The kids are coming up from behind.
I'm losing my edge.
I'm losing my edge to the kids from Bangladesh and from Seoul.
But I was there.

I was there in 1975.
I was there at the first Ubu show in Cleveland.
I'm losing my edge.
I'm losing my edge to the kids whose footsteps I hear when they get on the decks.
I'm losing my edge to the internet seekers who can tell me every member of every good group from 1965 to 1976.
I'm losing my edge.

To all the kids in Tehran and Milan.
I'm losing my edge to the art-school Sao Paulo kids in little jackets and borrowed nostalgia for the unremembered nineties.

I'm losing my edge.
I'm losing my edge.
I can hear the footsteps every night on the decks.
But I was there.

I was there in 1979 at the first Second Layer practice in a loft in South London.
I was working on the spring reverb sounds with much patience.
I was there when Tom Verlaine started up his first band.
I told him, "Don't do it that way. You'll never make a dime."
I was there.
I was the first guy playing Television Personalities to the rock kids.
I played it at CBGB's.
Everybody thought I was crazy.
We all know.
I was there.
I was there.
I've never been wrong.

But I'm losing my edge to better-looking people with better ideas and more talent.
And they're actually really, really nice.

I'm losing my edge.

I heard you have a compilation of every good song ever done by anybody.
Every great song by the Sonics. All the underground hits.

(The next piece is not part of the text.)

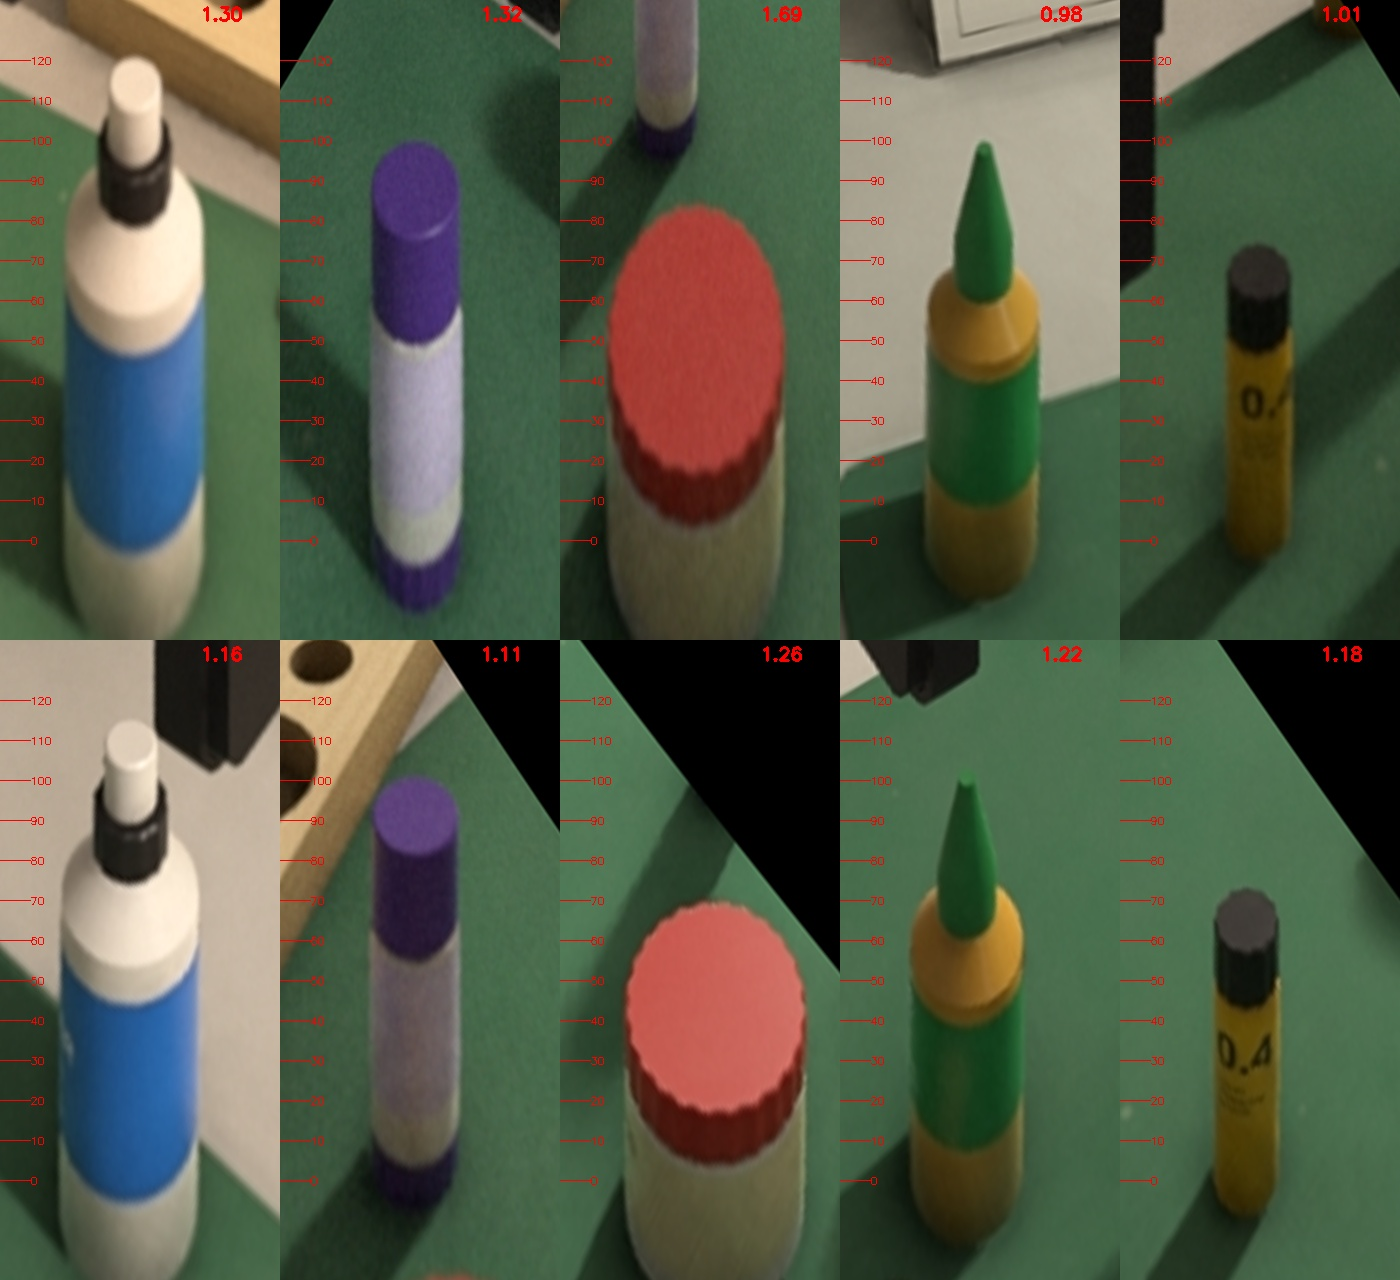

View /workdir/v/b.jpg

All Grey Daturas tracks. I heard you have a vinyl of every It's A Beautiful Day record on German import.

I heard that you have a white label of every seminal techno hit - 1985, '86, '87.
I heard that you have a CD compilation of every good '70s cut and another box set from the '90s.

I hear you're buying an arpeggiator and a theremin and are throwing your macbook out the window because you want to make something real. You want to make a Khruangbin record.

I hear that you and your band have sold your chamberlin and bought a snare.
I hear that you and your band have sold your snare and bought a chamberlin.

I hear everybody that you know is more relevant than everybody that I know.

But have you seen my records?

Rhythim Is Rhythim, Magma, Niagra, Popol Vuh, Ultravox, Oppenheimer Analysis, D'Angelo, Cymande, Ajijia Myrayebe, The Dead C, Girls At Our Best!, Al Stewart, Nick Cave & The Bad Seeds, Glambeats Corp., Agent Orange, Absolute Body Control, Teenage Jesus and the Jerks, Kool Moe Dee, The Fortunes, Marmalade, Basic Channel, X-Ray Spex, The Slits, Maurizio, Fat Boys, X-101, Big Daddy Kane, Grauzone, Visionaries,LMNO, T- Love & Iriscience, June of 44, Joey Negro, Harmonia, Zapp, Yellowson, Liaisons Dangereuses, Cameo, Camron Feat. Jay Z And Juelz, Lower 48, Archie Shepp, Buzzcocks, Man Parrish, Gichy Dan, Moss Icon, Sad Lovers and Giants, Red Lorry Yellow Lorry, The Techniques, The Mighty Diamonds, Skarface, Patti Smith, The Moleskins, Silicon Teens, Wally Richardson, Sound Behaviour, Sly & The Family Stone, Byron Stingily, Rahsaan Roland Kirk, Q65, The Sound, Fort Wilson Riot, Camron Feat. Memphis Bleek And Beenie Seigel, John Cale, Beasts of Bourbon, Marc Romboy vs. Booka Shade, Marc Romboy vs. Booka Shade, Marc Romboy vs. Booka Shade, Marc Romboy vs. Booka Shade.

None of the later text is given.